The going rate on these investment rents until recently was about 0.6 percent of the value of the Qualified Foreign Institutional Investor rights. So an international company or mutual fund that wanted to hold $100 million worth of stocks on the Shanghai stock exchange would have to pay about $600,000 a year to rent the necessary investor rights.
But the value of those rents has begun to decline as international worries about the Chinese economy have increased in recent weeks. The new doubling of financial investment rights is likely to depress the rents further.

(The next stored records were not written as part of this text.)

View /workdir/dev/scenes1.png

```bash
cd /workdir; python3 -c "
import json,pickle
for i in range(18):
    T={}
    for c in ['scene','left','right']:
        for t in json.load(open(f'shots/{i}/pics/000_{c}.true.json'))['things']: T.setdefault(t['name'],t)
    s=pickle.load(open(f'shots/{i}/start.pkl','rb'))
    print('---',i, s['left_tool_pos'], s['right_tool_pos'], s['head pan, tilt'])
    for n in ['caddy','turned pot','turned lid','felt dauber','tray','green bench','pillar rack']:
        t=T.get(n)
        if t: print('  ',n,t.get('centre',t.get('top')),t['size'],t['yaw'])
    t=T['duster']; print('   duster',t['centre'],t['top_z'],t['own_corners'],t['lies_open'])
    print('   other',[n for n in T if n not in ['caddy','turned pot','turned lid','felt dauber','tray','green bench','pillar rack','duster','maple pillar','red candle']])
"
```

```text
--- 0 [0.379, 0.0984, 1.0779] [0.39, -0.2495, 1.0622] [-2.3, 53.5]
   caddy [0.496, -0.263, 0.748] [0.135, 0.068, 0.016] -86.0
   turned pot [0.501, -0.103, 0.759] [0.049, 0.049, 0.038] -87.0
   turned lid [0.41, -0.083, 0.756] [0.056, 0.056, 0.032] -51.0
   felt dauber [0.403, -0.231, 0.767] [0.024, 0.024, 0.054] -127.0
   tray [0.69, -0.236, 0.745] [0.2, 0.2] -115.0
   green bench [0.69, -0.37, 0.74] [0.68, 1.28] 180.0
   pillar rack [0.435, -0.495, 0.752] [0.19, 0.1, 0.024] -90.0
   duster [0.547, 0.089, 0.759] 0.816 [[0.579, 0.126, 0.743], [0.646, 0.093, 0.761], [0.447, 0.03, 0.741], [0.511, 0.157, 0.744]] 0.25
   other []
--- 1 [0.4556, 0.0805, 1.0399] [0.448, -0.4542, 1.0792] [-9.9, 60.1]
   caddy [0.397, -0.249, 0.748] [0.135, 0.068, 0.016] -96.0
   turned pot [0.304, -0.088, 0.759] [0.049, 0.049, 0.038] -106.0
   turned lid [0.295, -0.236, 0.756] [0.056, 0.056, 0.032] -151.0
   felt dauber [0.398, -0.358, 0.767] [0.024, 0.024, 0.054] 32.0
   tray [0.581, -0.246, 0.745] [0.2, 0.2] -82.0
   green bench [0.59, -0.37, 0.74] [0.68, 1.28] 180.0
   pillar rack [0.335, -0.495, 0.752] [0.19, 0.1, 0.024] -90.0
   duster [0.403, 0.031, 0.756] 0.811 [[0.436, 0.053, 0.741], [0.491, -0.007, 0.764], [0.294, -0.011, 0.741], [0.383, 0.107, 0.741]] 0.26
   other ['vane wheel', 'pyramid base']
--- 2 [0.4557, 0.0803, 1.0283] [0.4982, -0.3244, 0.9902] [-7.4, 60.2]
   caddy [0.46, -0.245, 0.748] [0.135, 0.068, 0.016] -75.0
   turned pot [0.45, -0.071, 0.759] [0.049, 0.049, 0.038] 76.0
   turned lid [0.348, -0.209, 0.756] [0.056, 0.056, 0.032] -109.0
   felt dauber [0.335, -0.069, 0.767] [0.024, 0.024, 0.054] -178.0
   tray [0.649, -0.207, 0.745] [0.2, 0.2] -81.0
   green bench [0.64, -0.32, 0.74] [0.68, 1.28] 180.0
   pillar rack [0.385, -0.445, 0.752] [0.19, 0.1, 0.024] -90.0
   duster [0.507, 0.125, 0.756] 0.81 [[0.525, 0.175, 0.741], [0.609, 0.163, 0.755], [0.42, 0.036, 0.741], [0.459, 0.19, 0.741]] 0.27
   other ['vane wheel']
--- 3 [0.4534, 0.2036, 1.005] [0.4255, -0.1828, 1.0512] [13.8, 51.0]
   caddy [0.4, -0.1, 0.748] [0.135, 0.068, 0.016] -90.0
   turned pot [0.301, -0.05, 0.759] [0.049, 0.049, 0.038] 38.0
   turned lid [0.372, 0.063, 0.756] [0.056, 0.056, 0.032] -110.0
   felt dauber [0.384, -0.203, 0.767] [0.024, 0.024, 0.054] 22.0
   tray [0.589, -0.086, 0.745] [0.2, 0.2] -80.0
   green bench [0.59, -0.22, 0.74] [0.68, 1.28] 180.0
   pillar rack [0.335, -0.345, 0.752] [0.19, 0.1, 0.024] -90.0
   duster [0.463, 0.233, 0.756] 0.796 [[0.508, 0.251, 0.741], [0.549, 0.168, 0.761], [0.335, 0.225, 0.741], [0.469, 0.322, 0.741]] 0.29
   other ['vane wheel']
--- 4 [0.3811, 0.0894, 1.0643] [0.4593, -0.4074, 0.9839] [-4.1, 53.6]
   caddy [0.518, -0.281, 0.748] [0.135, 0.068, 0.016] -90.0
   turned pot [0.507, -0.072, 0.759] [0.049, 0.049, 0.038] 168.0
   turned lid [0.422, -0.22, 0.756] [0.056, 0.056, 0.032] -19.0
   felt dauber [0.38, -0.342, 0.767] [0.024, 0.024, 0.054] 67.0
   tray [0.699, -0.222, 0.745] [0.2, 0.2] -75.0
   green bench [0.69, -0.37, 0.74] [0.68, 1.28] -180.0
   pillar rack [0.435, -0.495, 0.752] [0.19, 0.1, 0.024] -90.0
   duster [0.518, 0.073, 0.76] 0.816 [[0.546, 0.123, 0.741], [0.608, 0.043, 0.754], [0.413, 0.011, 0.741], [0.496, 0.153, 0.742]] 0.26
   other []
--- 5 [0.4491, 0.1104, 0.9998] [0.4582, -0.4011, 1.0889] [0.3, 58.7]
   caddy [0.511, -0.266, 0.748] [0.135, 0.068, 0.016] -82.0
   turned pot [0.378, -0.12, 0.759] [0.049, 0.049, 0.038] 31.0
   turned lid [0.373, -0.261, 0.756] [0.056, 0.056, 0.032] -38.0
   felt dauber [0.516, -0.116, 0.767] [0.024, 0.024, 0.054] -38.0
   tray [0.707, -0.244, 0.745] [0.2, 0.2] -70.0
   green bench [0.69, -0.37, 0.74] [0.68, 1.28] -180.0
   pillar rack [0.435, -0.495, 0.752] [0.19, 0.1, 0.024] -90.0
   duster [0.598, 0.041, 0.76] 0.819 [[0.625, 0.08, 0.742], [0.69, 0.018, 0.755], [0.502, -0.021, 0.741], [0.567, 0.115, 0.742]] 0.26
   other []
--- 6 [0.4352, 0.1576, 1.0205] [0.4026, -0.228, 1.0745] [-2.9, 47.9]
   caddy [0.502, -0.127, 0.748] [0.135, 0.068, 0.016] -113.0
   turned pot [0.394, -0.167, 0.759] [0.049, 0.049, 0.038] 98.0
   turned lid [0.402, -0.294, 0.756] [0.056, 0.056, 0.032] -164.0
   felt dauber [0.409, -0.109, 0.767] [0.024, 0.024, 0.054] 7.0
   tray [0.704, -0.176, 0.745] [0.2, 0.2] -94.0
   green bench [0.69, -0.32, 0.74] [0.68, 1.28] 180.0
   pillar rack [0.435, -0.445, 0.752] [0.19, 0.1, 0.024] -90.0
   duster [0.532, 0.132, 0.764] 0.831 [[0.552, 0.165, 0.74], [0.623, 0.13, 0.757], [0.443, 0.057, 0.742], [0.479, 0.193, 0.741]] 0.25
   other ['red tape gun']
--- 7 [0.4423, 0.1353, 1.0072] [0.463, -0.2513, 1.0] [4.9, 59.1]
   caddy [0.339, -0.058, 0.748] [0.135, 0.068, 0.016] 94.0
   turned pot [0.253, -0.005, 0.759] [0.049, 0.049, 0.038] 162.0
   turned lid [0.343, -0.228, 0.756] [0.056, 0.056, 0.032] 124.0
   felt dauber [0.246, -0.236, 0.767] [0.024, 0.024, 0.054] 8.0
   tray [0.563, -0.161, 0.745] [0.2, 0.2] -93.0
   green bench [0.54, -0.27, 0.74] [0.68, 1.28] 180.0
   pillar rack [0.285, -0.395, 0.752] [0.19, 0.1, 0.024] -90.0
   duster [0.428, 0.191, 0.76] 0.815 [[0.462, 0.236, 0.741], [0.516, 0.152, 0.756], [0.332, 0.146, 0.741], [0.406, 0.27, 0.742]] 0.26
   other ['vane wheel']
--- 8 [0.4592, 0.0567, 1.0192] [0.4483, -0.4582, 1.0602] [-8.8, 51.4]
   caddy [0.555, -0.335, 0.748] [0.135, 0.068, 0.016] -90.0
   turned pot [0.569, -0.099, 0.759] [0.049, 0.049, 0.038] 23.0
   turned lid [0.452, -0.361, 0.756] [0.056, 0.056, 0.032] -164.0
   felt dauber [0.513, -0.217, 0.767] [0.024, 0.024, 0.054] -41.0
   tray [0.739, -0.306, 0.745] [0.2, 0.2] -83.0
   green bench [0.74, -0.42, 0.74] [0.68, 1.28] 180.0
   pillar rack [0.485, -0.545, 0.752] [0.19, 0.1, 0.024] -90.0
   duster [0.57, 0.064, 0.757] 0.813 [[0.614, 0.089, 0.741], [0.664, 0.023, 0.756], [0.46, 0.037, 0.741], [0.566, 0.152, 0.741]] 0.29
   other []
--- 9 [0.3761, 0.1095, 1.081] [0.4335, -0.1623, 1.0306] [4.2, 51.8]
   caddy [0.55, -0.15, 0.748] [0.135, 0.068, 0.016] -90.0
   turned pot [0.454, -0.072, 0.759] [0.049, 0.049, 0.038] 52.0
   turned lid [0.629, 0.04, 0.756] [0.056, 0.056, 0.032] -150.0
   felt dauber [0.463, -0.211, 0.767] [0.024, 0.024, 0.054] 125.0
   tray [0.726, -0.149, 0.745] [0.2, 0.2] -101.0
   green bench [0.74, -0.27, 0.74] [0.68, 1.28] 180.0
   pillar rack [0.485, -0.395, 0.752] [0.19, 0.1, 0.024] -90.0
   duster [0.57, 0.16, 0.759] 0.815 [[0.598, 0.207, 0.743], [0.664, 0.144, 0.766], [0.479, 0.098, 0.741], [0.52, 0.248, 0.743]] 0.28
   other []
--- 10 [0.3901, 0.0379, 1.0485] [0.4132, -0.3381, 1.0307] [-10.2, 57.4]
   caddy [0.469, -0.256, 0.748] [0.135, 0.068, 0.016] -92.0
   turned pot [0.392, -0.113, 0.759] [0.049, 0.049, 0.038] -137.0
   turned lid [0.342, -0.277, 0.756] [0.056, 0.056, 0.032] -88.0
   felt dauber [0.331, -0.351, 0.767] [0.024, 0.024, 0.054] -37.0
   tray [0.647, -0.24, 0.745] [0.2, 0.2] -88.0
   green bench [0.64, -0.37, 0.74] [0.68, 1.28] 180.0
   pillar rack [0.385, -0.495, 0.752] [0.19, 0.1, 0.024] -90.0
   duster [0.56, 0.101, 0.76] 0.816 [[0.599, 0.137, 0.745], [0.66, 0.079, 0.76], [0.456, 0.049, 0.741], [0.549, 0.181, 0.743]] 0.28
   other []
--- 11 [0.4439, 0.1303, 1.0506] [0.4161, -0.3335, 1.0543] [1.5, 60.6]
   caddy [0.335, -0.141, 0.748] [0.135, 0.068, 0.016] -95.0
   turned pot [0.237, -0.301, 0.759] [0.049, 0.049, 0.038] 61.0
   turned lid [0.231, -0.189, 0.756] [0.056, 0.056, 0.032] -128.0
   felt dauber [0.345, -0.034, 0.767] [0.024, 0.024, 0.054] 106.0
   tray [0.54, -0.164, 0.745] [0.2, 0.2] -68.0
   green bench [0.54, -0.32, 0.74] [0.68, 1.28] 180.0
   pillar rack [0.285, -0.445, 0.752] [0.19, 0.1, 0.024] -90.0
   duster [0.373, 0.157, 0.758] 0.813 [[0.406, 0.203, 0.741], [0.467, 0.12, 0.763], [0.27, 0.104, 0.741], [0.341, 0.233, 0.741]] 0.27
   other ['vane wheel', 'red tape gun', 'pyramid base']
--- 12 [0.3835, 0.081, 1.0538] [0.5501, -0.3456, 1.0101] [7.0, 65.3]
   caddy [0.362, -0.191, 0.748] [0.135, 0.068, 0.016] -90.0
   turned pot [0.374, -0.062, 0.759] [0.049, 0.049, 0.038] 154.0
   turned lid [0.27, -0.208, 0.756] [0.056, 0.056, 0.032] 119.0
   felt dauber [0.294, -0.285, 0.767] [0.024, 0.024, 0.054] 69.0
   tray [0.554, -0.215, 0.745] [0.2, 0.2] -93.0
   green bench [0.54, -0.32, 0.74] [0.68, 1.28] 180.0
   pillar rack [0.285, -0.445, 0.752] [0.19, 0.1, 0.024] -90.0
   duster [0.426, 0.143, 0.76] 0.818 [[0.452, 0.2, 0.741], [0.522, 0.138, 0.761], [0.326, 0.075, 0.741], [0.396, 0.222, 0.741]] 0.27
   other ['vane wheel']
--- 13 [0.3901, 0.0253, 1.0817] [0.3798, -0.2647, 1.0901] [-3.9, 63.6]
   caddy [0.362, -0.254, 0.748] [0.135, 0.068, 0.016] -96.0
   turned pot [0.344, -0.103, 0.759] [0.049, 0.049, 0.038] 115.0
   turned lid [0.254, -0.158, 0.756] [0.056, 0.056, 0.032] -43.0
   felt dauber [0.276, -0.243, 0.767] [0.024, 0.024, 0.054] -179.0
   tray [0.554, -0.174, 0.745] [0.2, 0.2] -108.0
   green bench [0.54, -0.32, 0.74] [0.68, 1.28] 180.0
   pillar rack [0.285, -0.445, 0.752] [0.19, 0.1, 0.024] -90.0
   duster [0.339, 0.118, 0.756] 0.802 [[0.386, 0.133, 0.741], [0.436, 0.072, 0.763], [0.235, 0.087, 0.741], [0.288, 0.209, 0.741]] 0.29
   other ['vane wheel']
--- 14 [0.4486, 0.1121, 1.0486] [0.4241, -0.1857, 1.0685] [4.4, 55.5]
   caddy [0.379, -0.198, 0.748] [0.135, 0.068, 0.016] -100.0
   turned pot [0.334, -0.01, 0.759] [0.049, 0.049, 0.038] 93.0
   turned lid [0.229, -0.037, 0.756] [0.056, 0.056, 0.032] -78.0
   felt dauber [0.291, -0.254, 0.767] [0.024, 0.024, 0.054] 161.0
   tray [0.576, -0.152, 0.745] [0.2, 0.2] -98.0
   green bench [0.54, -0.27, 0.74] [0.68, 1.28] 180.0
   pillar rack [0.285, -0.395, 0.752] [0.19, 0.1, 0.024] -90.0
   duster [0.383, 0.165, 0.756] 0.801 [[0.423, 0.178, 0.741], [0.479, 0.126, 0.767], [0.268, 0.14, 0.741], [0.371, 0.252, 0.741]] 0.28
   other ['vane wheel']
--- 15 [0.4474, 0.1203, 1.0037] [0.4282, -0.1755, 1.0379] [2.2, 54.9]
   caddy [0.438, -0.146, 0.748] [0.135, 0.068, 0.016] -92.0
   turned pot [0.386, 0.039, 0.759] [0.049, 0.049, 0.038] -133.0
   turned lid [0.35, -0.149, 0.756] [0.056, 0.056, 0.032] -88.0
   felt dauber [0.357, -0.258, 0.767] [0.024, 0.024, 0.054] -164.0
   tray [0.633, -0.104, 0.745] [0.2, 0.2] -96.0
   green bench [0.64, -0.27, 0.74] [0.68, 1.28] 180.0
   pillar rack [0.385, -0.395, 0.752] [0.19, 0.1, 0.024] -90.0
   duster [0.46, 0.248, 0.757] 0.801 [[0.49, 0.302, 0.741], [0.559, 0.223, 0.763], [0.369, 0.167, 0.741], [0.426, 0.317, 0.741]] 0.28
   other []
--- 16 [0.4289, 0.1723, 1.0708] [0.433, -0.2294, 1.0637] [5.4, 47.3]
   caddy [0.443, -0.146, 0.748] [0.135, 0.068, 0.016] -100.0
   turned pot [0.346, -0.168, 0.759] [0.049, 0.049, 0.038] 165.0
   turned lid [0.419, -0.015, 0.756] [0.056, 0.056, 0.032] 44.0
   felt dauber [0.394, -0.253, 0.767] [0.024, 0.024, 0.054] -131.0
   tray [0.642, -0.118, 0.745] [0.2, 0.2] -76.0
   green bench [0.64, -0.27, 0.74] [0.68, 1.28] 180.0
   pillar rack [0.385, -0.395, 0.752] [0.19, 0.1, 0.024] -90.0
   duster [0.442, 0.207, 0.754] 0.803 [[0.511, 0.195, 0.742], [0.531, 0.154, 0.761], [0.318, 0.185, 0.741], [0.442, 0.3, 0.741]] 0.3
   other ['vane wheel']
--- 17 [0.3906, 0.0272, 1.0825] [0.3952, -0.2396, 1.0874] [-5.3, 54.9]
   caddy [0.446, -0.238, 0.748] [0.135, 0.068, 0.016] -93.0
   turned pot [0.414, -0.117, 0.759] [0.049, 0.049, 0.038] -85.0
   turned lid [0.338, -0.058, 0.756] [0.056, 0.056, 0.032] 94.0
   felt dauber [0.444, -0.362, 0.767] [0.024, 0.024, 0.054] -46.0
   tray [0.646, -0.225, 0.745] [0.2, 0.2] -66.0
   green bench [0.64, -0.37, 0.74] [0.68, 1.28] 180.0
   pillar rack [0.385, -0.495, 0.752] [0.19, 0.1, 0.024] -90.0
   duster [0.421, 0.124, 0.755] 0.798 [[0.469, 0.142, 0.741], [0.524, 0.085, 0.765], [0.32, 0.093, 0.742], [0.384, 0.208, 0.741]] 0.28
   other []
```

The doubling of rights could help offset a slowdown in foreign investment into factories and other fixed assets in China, as well as a deterioration in China’s trade balance. Slowing foreign direct investment and weaker exports, together with some capital flight from China, has upset the balance of foreign exchange inflows and outflows in China, weakening the Chinese currency.
With more than $3 trillion in foreign exchange reserves, China has more than enough financial firepower to defend its currency against serious attacks on its value by speculators in financial markets. China also controls the spot market for renminbi within China through heavy regulations.
But so many renminbi are now circulating offshore that spot and forward trading have expanded rapidly in Hong Kong and Singapore, posing a challenge for Chinese regulators.
The financial company chairman said that as recently as early last year, it could take him a couple of days to move $500 million into forward renminbi contracts without causing the price to change.
Now this can be done in just 15 minutes, he said, indicating it was a sign of how liquid the market has become and hard it now is for the Chinese government to control it.